Из северной дикой страны Иравади медленно течет на юг извилистой лентой, пролагая себе путь через горы, долины и леса, и, пробежав более тысячи девятисот километров, вливается наконец в море, в залив Мартабан, четырьмя большими устьями и целой массой каналов и канальчиков, образуя таким образом обширнейшую дельту. На своем пути река принимает много притоков, из которых наиболее значительны Мали, Танайн, Даинцзян, Шуэли, Пху, Маджи, Чиндуин, Чо, Моун и Йин. По берегам ее стоят такие города, как Рингхун, Мьичина, Наба, Kara, Кунчоун, Табейгин, Сагайн, бывший одно время резиденцией короля, а теперь насчитывающий не более двадцати тысяч жителей, Амарапура — Город Бессмертных, многолюдный, хорошо укрепленный город с великолепным дворцом, теперешняя императорская резиденция, центр торговли, славящийся богатством и великолепием своих храмов, Ава, Магуа, с верфью для постройки судов, затем Пром и, наконец, всего в тридцати двух километрах от моря, цветущий Рангун с населением свыше сорока тысяч.

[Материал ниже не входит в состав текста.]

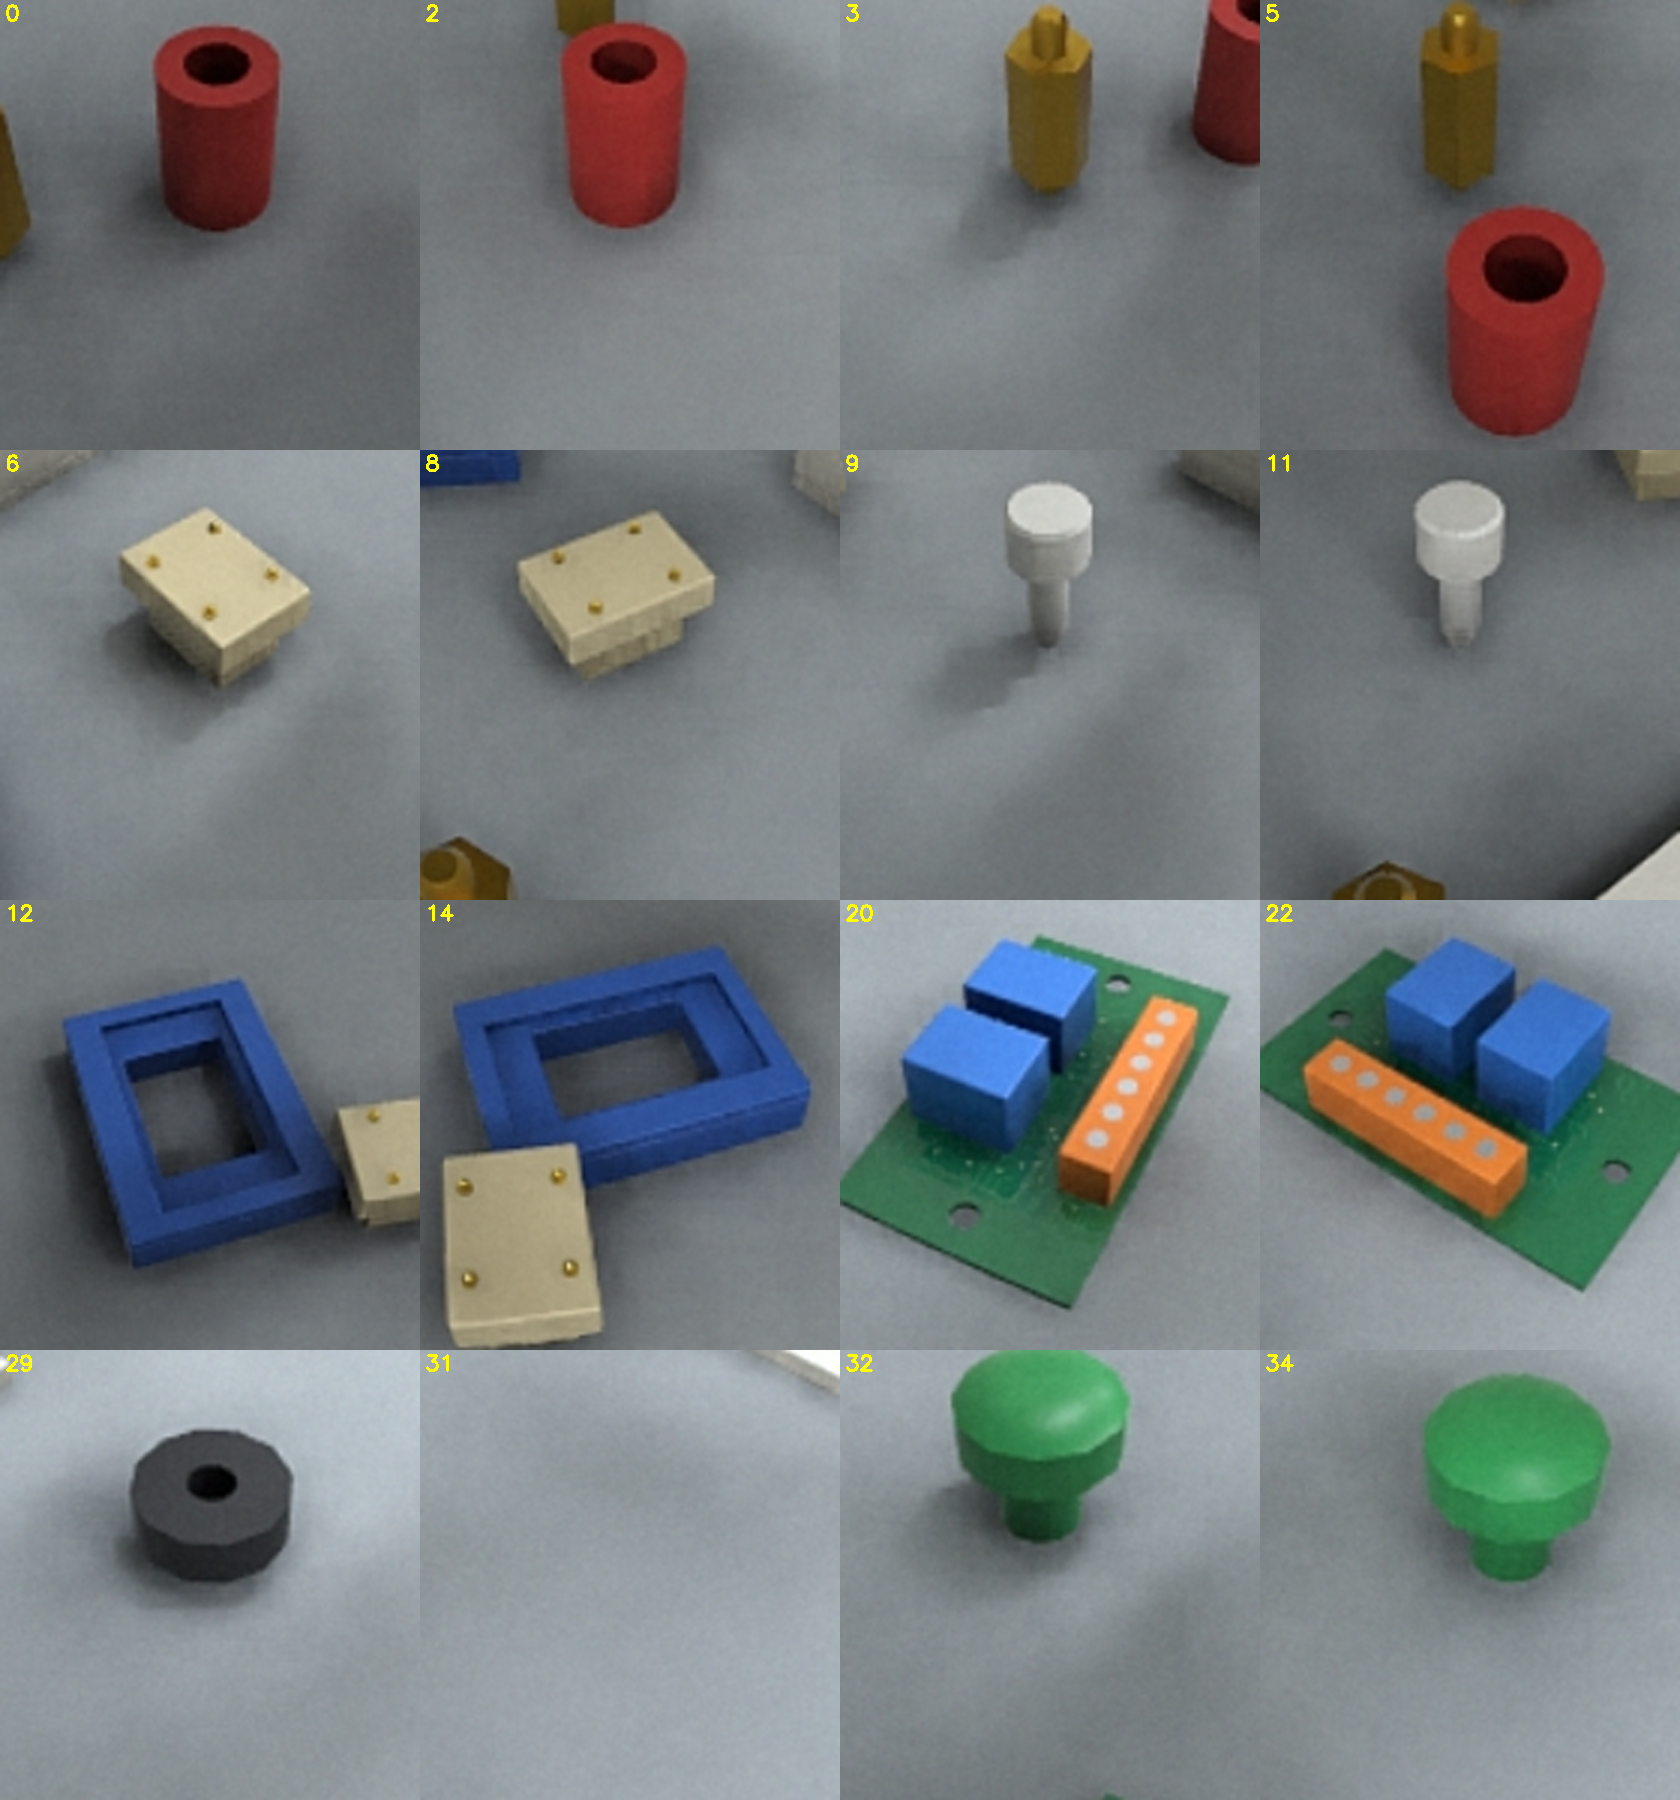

Значение Иравади для Бирмы так же велико, как Ганга для Бенгалии и Нила для Египта. Разливаясь ежегодно в течение трех месяцев — июня, июля и августа, она затопляет все окрестные низины, нанося на них плодоносный ил, и служит таким образом, помимо дешевого удобного внутреннего пути, еще источником благосостояния живущего в ее долине населения, сторицей вознаграждая жителей за убытки, причиняемые ежегодными разливами.